Господин Кристя засмеялся:
— Это та, которую ты хотел постричь в монашки, чтоб тебе земля осталась?
— Не затем, барин… — оправдывался мельник, несколько пристыженный.
— Нет, затем. Да это и правильно, ведь кому, как не тебе, знать, что делать с ее землей.
Мельник молча проглотил слюну, уставив на помещика свои больные глаза.

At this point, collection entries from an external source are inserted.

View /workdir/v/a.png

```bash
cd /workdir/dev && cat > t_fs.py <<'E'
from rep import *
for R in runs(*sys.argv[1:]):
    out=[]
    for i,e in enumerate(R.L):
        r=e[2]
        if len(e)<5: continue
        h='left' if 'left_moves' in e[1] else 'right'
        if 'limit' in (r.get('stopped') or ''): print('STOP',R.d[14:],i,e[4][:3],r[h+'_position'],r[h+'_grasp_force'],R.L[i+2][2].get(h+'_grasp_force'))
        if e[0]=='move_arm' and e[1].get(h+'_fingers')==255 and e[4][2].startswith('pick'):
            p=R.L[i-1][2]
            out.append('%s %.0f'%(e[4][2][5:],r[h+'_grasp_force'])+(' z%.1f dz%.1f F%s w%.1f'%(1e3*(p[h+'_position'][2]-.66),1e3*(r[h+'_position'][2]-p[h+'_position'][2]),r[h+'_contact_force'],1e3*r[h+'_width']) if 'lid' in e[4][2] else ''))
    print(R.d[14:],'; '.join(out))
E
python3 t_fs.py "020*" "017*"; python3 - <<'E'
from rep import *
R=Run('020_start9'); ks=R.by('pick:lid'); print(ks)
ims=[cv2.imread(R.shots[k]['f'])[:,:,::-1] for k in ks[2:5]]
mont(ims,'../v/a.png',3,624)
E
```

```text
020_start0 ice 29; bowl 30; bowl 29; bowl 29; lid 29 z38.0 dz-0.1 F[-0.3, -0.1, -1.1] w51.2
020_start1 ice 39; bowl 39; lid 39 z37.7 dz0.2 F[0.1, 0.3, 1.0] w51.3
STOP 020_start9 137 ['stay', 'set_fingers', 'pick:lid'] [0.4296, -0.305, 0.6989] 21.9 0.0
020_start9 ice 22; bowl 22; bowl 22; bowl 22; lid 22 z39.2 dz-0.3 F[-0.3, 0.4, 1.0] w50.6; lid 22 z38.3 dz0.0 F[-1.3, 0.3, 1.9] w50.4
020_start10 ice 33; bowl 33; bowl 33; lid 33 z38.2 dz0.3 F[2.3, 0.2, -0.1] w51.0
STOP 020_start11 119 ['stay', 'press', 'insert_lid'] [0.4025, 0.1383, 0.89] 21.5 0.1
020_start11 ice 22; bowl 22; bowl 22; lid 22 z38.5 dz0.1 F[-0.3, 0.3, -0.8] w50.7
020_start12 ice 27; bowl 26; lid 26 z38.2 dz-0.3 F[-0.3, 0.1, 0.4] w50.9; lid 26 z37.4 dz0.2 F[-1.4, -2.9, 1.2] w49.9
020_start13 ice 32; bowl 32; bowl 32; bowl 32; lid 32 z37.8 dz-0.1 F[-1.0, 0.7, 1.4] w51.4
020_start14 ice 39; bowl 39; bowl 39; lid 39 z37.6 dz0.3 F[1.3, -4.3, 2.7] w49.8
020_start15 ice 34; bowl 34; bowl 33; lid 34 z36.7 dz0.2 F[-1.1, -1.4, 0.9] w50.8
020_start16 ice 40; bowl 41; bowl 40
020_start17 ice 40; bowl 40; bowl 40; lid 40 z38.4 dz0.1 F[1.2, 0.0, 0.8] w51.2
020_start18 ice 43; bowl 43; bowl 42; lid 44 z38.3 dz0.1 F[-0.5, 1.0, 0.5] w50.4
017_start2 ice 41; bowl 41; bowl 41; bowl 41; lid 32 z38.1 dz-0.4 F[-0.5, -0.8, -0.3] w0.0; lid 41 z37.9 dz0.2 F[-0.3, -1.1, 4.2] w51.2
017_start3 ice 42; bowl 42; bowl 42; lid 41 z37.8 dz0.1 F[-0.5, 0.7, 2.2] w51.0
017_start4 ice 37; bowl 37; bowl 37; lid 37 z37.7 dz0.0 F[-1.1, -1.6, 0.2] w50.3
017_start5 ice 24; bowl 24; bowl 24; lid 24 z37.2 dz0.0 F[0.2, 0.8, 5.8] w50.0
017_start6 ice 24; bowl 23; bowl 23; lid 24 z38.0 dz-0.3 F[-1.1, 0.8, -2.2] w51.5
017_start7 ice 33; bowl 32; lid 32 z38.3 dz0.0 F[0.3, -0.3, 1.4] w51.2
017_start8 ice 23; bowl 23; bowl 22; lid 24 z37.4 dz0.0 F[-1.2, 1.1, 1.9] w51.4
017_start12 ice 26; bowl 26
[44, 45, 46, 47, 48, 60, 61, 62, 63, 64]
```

— Слыхать и про брата моего Митрю, греховодника, что возвращается он.
— А ведь болтали, что он погиб.
— Не погиб. Это так только говорили. А теперь оттуда весточка пришла.
Мельник был весь внимание, ожидая совета от человека, который был поумнее его, «потому что сумел накопить больше».
— В конце концов, если он и придет, что тревожиться? Такой, как он, будет рад, что хоть шкуру сохранил; будет рад и куску хлеба от нас. Разве я не здесь? Разве у нас нет властей? Нет жандармов? Он в наших руках.